Consider two unshaded circles $C_r$ and $C_s$ with radii $r>s$ that touch at the origin of the complex plane. The shaded circles $C_1,C_2...C_7$ (labeled in counterclockwise direction sequentially) all touch $C_r$ internally and $C_s$ externally. $C_1$ also touches the real axis and $C_i$ and $C_{ i+1}$ touch for $i=1...6.$
Let $r_i$ denote the radius of $C_i$. Then show that for $i=1,2...,$ $$r_i^{-1} + 3r_{i+2}^{-1} = 3r_{i+1}^{-1} + r_{i+3}^{-1}$$
A picture is attached for clarity.
Attempt:
Under inversion, $C_s$ and $C_r$ are mapped to lines and $C_i, i \in \left\{1,...,6\right\}$ are mapped to circles. The map $f(z) = 1/z$ is conformal, so the angles are preserved wherever $f'(z) \neq 0$. Each circle has $4$ tangent points, (except $C_7$) so under the transformation these $\pi/2$ angles are preserved.
The resulting image I have after the transformation is that the $C_i$ are mapped to circles that lie within the two lines and touch the sides. The only way I see just now to preserve the angles is to have all the circles of the same radii. If $s$ is the radius of $C_s$ and $r$ the radius of $C_r$ then the centre between these two lines is $\frac{1}{2}\left(1/s - 1/2r\right) $. (But I do not think this makes sense.)
Many thanks
The two circles $C_r$ and $C_s$ are mapped to the parrallel lines $\left\{ \operatorname{Re} w = \frac{1}{2r}\right\}$ and $\left\{ \operatorname{Re} w = \frac{1}{2s}\right\}$ by the inversion. Since the inversion maps circles to circles (where a straight line is counted as a circle of infinite radius), it maps each of the $C_i$ to a circle touching both of these parallel lines. Also, the image of $C_1$ touches the real axis (since $C_1$ does, and the inversion maps the real axis $\cup \{\infty\}$ to itself), and further, each circle $C_k$ for $k > 1$ touches the circles $C_{k-1}$ and $C_{k+1}$, hence so do their images.

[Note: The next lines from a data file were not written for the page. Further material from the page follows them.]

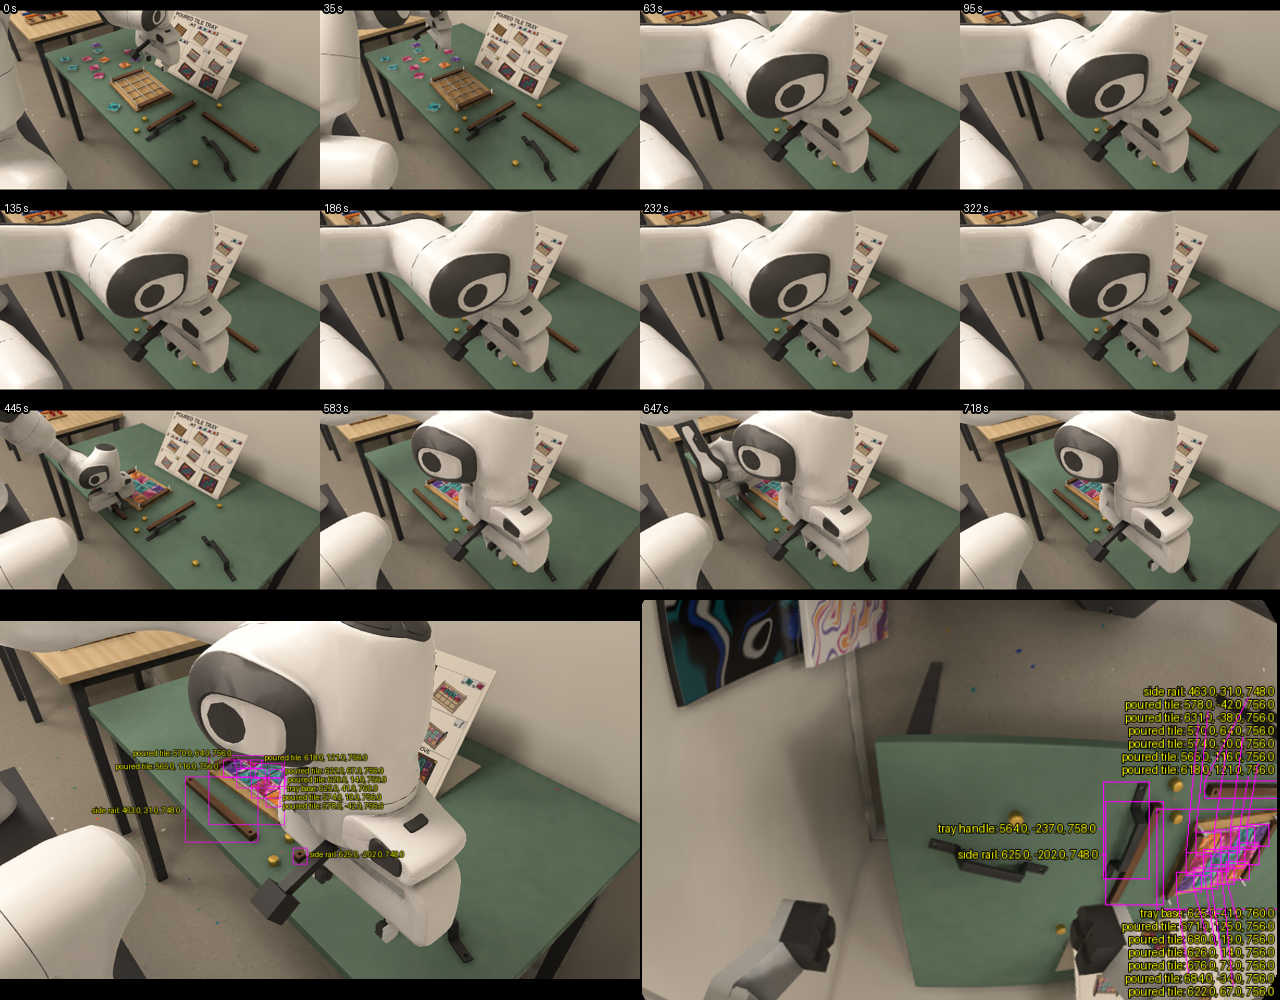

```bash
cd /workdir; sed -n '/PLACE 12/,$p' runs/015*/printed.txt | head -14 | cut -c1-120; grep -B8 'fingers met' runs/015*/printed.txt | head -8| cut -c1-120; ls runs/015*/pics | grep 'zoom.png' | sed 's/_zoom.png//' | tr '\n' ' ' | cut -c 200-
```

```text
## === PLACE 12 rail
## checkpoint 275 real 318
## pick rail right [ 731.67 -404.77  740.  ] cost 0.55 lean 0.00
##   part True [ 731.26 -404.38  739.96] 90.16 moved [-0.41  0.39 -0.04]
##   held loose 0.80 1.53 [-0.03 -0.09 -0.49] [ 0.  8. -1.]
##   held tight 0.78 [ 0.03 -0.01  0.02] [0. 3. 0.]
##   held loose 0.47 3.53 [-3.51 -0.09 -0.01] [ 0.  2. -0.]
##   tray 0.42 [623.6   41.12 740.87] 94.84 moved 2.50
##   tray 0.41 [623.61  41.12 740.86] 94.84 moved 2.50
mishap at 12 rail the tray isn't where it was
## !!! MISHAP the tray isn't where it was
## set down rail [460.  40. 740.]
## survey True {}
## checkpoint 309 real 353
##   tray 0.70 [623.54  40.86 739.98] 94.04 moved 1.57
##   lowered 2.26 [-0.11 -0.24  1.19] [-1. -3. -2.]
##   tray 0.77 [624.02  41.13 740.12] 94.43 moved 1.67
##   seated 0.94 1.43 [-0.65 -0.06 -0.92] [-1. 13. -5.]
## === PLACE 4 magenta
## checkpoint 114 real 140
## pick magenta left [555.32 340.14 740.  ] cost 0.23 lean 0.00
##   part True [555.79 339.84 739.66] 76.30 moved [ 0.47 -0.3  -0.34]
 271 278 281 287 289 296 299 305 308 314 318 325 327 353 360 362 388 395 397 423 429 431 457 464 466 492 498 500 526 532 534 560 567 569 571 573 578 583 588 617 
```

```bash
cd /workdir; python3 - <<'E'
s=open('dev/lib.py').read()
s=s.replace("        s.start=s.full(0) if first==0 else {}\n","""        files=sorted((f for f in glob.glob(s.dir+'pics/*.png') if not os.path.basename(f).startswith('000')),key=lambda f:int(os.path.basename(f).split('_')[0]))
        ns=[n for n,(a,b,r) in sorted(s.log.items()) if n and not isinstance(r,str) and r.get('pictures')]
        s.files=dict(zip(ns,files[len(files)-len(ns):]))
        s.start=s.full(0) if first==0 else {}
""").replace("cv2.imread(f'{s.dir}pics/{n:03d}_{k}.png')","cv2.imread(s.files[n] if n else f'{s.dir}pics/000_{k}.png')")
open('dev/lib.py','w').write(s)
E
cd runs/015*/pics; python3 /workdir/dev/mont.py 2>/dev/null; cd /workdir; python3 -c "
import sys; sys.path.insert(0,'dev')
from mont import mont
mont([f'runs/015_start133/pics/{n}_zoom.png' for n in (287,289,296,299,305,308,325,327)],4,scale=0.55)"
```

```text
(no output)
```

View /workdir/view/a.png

The distance between the two parallel lines is $\frac{1}{2s} - \frac{1}{2r}$, so the images of the $C_k$ have the common radius
$$R = \frac{1}{2}\left(\frac{1}{2s} - \frac{1}{2r}\right),$$
and their centres all lie on the line $$\left\{ \operatorname{Re} w = M\right\};\qquad M := \frac{1}{2}\left(\frac{1}{2s} + \frac{1}{2r}\right).$$
It follows that the centre of the image $C_k'$ of $C_k$ is
$$b_k = M - (2k-1)\cdot iR,$$
and hence the defining equation of $C_k'$ is
$$\lvert w-b_k\rvert^2 = R^2,$$
or
$$w\overline{w} - b_k\overline{w} - \overline{b_k}w + (\lvert b_k\rvert^2 - R^2) = 0.$$
Applying the inversion, we see that $C_k$ has the defining equation
$$1 - b_k z - \overline{b_kz} + (\lvert b_k\rvert^2-R^2)z\overline{z} = 0.$$
Since $\lvert b_k\rvert^2 = M^2 + (2k-1)^2R^2 > R^2$, we can divide and obtain the equivalent equation
$$z\overline{z} - \frac{\overline{b_k}}{\lvert b_k\rvert^2-R^2}\overline{z} - \frac{b_k}{\lvert b_k\rvert^2 - R^2} z + \frac{1}{\lvert b_k\rvert^2-R^2} = 0,$$
or
$$\left\lvert z - \frac{\overline{b_k}}{\lvert b_k\rvert^2-R^2} \right\rvert^2 = \left(\frac{R}{\lvert b_k\rvert^2-R^2}\right)^2.$$
The desired relation between the radii should not be difficult to obtain from that.